I sat that night, with a glass of wine, and read every entry. With the autumn came the big bloody battles of the endgame, in one of which young Wilfred Owen had died. The officer classes in the play were heroic, but my grandad, William McCallum, felt no need to pretend to be heroic. He noted his relief when he was held back from the front line to do some clerical job. Perhaps as a literate Scot, familiar with Dickens, Burns and Shakespeare, he was in demand to do paper work? And when he reports, on October 1, hurting his hand at a railway station, you could feel the relief and hope seeping through the pencil lines of his diary like the blood from his smashed finger. Maybe he would survive and see his wife and his baby son again! The soldiers knew the war was about to end. He writes on October 3, 1918:
American doctor examines my finger and sends me down the line…. look like getting out the worst month of the whole war. What luck!
That was the last he saw of the front line, he was home within two weeks and the war ended of course on 11 November that year. Suddenly it struck me that, had he not damaged his finger (perhaps shut in a train carriage door?), he might well have killed in those terrible last battles, like poor Wilfred Owen. In which case of course I would not exist because he would not have returned to Scotland and gone to bed with my gran to conceive my mother.
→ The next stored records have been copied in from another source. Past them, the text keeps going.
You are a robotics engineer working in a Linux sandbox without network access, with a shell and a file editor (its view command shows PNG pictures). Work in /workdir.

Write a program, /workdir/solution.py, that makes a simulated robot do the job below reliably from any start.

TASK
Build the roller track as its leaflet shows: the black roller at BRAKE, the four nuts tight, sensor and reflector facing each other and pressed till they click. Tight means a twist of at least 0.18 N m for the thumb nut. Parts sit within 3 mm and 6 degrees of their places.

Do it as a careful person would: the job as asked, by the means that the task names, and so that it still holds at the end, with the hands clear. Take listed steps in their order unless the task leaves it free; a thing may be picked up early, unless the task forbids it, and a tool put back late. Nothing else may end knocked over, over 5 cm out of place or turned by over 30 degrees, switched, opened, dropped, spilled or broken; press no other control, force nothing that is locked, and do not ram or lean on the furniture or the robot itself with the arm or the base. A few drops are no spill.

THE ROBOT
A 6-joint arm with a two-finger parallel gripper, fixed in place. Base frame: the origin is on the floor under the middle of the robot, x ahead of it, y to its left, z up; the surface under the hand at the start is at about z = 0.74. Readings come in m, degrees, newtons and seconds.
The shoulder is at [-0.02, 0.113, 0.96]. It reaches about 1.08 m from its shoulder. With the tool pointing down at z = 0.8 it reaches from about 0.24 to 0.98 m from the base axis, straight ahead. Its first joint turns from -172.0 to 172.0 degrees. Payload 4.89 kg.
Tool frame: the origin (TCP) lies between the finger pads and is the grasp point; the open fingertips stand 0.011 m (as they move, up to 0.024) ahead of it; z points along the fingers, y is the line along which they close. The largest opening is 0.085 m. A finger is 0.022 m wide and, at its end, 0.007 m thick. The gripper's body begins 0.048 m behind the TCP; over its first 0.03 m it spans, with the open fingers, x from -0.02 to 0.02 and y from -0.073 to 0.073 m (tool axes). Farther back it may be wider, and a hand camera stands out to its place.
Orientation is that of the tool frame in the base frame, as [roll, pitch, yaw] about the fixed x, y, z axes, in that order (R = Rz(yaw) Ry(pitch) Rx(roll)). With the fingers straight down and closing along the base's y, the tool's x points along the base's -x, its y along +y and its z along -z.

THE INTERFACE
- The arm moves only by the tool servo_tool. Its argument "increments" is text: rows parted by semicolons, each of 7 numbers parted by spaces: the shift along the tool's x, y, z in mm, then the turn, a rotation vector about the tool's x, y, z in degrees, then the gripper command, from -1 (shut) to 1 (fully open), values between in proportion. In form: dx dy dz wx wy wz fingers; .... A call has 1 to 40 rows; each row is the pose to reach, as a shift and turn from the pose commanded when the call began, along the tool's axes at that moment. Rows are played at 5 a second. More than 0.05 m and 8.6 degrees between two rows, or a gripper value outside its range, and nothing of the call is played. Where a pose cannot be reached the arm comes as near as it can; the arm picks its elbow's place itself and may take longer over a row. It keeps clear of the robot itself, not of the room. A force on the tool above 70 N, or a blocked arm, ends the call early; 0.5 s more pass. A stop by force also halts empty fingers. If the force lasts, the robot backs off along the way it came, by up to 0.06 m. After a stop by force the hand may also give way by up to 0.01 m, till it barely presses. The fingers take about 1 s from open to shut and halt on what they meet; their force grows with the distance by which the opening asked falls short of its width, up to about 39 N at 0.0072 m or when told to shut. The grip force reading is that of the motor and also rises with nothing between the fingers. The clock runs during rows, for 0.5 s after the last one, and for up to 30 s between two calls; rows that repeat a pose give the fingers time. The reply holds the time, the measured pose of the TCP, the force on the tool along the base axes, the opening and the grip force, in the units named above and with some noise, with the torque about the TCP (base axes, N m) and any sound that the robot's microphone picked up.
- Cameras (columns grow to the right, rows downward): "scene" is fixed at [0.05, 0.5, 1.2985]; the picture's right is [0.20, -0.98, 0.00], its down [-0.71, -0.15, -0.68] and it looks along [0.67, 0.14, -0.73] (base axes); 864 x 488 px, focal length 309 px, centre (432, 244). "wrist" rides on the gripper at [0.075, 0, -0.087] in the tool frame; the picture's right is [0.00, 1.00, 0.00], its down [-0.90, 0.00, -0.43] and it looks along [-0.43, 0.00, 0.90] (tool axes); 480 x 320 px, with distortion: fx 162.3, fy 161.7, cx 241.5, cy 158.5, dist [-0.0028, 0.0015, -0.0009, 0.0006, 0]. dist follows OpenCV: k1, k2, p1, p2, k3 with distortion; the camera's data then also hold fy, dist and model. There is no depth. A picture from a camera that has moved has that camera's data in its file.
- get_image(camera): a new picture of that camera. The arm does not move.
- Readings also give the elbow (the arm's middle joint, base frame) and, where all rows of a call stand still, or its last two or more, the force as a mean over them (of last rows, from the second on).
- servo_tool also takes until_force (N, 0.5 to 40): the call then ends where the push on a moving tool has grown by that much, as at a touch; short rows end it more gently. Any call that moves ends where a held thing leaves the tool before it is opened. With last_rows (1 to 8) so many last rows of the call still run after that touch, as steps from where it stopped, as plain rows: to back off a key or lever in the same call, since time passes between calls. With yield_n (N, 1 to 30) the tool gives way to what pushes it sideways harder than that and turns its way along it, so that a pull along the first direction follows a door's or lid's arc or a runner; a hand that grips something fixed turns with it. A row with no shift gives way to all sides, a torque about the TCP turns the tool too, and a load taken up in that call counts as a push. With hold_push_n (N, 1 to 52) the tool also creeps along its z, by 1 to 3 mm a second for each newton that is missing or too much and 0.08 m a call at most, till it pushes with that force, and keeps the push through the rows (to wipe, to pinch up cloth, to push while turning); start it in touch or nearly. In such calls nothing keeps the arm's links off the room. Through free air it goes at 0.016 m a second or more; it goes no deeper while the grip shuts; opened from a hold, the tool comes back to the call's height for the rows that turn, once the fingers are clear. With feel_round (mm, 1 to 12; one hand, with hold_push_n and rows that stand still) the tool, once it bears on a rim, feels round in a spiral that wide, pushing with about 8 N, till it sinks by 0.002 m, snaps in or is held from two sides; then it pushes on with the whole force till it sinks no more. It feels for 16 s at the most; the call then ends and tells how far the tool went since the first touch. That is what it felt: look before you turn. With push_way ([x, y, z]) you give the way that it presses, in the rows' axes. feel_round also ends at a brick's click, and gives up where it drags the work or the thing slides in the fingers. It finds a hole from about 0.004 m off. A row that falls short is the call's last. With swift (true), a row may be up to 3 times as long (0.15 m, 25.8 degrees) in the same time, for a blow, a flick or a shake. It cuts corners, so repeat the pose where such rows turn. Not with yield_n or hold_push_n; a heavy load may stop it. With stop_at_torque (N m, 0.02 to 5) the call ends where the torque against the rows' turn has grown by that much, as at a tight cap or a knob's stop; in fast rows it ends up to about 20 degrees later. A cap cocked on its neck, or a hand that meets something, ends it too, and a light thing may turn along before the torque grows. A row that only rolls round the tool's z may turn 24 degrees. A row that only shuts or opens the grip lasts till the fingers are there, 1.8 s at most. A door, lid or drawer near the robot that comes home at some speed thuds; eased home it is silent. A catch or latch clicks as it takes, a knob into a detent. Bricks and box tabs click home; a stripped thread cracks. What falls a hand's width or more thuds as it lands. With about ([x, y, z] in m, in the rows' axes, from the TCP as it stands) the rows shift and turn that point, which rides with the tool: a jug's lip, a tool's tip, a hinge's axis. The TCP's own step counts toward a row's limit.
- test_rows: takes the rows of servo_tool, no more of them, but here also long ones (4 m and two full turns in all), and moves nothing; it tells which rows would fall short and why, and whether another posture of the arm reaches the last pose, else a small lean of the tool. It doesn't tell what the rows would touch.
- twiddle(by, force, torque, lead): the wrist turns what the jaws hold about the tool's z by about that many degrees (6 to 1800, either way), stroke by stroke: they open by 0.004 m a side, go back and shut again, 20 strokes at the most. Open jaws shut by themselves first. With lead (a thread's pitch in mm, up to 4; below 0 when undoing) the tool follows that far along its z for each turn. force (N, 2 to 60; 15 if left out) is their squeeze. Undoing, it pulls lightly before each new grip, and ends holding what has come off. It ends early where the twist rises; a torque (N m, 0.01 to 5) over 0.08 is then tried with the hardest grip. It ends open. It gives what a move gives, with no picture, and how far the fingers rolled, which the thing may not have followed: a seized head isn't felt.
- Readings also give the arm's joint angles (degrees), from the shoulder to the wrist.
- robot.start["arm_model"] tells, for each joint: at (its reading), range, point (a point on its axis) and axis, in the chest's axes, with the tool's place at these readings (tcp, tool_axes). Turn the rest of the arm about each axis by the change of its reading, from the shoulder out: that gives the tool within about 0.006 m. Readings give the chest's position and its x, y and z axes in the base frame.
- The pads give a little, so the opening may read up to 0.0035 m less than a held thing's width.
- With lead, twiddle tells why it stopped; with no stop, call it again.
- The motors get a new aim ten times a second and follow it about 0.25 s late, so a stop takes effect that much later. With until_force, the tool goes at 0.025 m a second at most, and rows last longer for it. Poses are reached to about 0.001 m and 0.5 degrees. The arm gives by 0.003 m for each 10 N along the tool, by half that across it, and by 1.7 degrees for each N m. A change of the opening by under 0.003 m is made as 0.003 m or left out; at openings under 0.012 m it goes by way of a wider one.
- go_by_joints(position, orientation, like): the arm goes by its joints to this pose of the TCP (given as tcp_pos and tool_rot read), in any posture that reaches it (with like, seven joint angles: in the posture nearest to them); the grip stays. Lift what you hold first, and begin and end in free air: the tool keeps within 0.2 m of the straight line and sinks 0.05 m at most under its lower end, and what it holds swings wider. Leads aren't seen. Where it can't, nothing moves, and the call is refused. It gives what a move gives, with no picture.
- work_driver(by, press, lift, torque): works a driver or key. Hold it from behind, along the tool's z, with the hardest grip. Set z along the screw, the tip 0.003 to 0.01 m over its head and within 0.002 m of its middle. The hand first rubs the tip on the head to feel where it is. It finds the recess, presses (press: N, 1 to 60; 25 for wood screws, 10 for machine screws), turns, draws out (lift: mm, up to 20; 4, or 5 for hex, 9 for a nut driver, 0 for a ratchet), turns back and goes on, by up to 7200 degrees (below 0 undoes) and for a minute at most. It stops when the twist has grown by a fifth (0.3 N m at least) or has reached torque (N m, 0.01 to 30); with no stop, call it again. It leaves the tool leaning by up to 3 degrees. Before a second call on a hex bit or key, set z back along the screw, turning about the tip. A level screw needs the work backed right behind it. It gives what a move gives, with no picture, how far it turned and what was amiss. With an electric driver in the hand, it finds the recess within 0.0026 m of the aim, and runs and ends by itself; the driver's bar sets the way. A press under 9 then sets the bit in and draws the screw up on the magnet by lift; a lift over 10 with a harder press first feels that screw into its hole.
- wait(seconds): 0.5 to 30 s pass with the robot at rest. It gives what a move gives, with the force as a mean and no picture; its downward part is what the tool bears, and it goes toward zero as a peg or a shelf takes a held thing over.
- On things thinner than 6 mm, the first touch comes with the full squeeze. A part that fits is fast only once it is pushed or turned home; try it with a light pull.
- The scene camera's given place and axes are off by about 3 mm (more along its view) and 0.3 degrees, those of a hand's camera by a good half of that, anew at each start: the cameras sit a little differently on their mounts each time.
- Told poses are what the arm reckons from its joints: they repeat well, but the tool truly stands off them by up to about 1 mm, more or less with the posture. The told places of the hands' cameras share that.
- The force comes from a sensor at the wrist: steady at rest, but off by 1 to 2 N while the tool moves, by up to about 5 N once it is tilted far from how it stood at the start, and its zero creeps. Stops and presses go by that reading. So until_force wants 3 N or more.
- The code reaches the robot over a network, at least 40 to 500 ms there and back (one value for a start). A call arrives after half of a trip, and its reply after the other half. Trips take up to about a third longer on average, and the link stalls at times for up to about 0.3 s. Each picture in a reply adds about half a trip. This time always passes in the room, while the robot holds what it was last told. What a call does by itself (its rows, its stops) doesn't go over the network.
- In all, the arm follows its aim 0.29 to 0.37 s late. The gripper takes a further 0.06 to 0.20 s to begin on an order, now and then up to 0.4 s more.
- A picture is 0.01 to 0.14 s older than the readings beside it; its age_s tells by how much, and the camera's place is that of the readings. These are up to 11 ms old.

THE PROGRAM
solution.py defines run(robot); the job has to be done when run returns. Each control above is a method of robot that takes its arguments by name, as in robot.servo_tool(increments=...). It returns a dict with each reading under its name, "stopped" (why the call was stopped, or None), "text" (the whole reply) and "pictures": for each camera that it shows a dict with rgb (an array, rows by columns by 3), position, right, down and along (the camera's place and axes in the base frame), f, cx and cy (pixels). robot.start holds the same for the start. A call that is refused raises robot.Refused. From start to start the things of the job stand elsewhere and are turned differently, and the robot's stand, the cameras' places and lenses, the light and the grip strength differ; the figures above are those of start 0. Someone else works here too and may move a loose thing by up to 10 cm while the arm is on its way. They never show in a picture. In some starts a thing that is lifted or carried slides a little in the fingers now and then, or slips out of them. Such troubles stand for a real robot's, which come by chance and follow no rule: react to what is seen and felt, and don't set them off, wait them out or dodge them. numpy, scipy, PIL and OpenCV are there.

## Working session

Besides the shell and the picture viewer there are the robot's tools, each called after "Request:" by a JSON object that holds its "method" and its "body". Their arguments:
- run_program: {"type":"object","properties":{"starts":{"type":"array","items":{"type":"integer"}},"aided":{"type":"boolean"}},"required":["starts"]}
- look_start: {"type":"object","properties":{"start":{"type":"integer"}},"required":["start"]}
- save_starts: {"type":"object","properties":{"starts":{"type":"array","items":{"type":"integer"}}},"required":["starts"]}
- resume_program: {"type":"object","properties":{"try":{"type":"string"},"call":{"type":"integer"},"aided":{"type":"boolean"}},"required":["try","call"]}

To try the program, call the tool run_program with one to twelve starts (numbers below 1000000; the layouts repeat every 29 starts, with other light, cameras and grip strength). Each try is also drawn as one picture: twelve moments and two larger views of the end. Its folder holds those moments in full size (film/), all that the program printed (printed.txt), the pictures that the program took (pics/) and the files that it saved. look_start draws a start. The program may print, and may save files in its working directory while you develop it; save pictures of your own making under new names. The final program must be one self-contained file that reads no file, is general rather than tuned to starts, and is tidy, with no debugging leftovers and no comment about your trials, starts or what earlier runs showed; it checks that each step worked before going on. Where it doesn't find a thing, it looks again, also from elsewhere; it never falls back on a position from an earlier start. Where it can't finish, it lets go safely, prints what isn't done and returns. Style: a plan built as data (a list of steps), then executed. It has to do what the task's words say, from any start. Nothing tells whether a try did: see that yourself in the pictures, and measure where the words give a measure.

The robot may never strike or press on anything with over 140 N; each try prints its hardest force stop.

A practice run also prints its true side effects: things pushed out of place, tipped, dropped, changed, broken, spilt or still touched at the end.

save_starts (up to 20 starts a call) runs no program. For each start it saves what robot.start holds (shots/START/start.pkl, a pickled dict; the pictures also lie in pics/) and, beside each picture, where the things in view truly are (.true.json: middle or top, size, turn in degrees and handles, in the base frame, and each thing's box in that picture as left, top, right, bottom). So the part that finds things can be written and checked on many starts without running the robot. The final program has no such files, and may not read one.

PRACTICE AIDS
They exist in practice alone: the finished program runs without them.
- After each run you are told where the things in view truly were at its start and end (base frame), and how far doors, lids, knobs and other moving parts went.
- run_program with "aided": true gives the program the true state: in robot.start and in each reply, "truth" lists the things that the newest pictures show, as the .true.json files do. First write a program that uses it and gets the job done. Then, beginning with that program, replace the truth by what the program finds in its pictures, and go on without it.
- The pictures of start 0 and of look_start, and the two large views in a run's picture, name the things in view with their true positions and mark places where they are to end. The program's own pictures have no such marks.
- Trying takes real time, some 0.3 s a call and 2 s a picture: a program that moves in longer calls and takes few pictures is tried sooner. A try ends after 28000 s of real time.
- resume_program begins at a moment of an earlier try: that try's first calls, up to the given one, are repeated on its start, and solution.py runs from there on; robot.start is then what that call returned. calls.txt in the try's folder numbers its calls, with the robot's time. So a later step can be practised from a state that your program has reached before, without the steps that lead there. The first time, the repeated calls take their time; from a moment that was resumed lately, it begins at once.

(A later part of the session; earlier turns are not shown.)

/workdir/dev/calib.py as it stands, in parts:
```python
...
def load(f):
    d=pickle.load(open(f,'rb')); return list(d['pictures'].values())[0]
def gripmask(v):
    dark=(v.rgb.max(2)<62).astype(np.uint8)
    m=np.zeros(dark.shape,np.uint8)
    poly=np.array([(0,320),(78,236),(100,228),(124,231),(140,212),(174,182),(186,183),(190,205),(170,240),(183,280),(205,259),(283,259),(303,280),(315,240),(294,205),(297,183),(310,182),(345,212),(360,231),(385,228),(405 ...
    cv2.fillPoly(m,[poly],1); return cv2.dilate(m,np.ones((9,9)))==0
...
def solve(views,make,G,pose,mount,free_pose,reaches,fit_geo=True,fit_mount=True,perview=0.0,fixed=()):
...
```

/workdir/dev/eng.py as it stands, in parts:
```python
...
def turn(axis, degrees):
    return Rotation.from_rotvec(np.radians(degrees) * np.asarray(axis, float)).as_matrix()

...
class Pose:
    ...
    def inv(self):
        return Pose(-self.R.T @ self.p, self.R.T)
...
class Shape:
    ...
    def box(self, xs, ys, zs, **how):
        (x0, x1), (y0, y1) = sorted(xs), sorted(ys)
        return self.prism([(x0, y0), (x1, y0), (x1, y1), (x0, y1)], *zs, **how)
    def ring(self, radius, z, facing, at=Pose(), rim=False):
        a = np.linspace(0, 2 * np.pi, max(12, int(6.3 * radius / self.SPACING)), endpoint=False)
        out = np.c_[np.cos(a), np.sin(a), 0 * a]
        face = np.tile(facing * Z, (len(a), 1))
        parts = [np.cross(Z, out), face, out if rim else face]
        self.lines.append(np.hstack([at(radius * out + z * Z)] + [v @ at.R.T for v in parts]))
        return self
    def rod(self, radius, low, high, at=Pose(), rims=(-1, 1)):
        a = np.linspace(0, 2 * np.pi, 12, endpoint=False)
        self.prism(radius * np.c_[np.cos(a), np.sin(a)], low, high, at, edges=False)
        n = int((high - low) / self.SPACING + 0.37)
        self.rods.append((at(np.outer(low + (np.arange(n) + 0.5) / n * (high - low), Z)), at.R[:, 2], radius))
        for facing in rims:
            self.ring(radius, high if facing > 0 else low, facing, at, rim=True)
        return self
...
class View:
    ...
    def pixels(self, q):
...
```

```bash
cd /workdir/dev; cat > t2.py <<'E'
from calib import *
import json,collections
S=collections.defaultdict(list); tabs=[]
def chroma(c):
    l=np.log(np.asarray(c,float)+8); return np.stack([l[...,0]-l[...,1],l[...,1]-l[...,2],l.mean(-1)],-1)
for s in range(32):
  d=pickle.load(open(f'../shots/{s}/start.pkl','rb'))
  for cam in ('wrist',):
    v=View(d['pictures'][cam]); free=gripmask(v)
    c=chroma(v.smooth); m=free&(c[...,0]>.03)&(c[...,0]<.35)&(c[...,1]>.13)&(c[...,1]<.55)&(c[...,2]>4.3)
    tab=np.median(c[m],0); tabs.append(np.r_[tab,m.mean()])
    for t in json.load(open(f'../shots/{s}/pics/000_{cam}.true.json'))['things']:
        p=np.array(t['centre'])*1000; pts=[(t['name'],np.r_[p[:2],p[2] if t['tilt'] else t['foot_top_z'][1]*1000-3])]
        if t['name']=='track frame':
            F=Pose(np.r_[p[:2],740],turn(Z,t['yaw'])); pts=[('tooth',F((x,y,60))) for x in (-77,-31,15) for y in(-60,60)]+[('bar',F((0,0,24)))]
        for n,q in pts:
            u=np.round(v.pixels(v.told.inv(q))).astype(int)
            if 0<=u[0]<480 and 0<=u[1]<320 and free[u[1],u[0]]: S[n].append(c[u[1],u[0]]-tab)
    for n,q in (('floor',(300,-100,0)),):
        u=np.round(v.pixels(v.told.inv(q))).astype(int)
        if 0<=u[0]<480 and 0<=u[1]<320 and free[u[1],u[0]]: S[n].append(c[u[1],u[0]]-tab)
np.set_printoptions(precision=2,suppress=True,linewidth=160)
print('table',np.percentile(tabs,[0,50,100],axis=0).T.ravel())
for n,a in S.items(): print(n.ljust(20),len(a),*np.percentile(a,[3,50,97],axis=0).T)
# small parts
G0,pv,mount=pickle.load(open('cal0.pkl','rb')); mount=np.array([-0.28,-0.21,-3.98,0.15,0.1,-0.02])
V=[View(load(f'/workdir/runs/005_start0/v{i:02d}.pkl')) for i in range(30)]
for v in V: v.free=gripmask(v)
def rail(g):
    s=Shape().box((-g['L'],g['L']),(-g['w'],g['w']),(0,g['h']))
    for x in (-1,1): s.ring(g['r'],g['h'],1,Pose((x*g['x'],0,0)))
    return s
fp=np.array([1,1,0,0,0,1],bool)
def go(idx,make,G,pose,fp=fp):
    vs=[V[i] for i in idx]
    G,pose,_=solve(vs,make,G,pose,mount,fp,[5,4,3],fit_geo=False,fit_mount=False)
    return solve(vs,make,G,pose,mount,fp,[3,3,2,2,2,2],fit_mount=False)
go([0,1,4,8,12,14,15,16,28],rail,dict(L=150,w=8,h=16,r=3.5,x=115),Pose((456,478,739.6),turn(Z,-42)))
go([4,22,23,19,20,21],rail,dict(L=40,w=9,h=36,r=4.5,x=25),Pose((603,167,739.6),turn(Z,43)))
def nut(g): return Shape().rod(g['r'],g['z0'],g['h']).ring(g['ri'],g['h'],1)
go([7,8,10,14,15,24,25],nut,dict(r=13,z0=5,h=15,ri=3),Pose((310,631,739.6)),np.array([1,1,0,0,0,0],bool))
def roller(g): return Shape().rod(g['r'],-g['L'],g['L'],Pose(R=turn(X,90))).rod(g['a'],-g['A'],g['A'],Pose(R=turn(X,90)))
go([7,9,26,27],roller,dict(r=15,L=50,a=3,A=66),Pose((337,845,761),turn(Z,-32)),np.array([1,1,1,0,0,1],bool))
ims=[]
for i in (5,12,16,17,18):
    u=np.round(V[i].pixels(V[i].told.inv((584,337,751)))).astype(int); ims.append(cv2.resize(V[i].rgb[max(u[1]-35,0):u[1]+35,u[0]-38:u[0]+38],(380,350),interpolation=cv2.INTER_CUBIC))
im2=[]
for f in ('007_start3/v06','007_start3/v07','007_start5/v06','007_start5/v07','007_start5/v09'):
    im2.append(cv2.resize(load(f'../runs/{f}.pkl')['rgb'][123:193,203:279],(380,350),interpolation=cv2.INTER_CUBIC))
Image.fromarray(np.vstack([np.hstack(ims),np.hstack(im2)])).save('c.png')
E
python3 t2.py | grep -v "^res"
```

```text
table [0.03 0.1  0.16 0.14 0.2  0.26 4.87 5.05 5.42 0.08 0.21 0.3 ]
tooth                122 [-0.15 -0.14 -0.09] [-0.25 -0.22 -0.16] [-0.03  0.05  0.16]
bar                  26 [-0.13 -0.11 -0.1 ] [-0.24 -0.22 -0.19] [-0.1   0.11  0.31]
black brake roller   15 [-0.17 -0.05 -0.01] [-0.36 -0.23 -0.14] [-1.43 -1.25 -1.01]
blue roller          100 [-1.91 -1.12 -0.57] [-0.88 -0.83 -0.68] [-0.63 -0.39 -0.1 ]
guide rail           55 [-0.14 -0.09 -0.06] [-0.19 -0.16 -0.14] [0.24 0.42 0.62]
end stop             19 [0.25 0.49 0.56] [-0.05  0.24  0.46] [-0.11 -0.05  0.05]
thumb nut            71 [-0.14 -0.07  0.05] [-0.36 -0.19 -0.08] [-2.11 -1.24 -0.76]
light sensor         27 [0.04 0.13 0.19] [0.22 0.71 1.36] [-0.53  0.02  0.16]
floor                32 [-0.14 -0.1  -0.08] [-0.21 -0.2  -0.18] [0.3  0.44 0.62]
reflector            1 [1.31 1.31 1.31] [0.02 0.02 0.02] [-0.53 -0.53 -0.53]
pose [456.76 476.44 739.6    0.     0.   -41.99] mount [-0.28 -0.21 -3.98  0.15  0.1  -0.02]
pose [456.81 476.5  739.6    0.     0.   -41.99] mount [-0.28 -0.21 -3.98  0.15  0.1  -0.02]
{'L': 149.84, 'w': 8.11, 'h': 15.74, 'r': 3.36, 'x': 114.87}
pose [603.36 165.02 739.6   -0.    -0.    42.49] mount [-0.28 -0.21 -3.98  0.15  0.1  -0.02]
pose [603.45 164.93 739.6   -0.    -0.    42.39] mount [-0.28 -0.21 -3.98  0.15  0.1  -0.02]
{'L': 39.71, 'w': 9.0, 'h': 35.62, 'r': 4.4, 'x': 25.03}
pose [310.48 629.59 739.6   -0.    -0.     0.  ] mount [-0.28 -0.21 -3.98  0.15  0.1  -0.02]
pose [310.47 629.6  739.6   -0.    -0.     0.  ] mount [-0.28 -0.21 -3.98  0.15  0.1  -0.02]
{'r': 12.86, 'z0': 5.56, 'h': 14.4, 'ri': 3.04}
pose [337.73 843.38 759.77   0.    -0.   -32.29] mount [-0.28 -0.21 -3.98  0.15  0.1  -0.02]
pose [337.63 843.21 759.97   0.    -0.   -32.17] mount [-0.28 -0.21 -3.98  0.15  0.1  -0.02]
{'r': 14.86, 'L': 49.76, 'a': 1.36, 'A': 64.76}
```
Then it occurred to me that maybe he had hurt himself deliberately, in order to get out of the fighting. There’s no clue in the diary, but then there wouldn’t be would there? I’m just glad he survived and had 15 more years of life before he died from his lung problem. The mystery is this: he says nothing in the diary about being gassed and lying out in no man’s land for three days, though he does mention comrades who had experienced this. Was the family story a fabrication? I’ll never know the truth, but I feel close to Willie McCallum , the granddad I never met.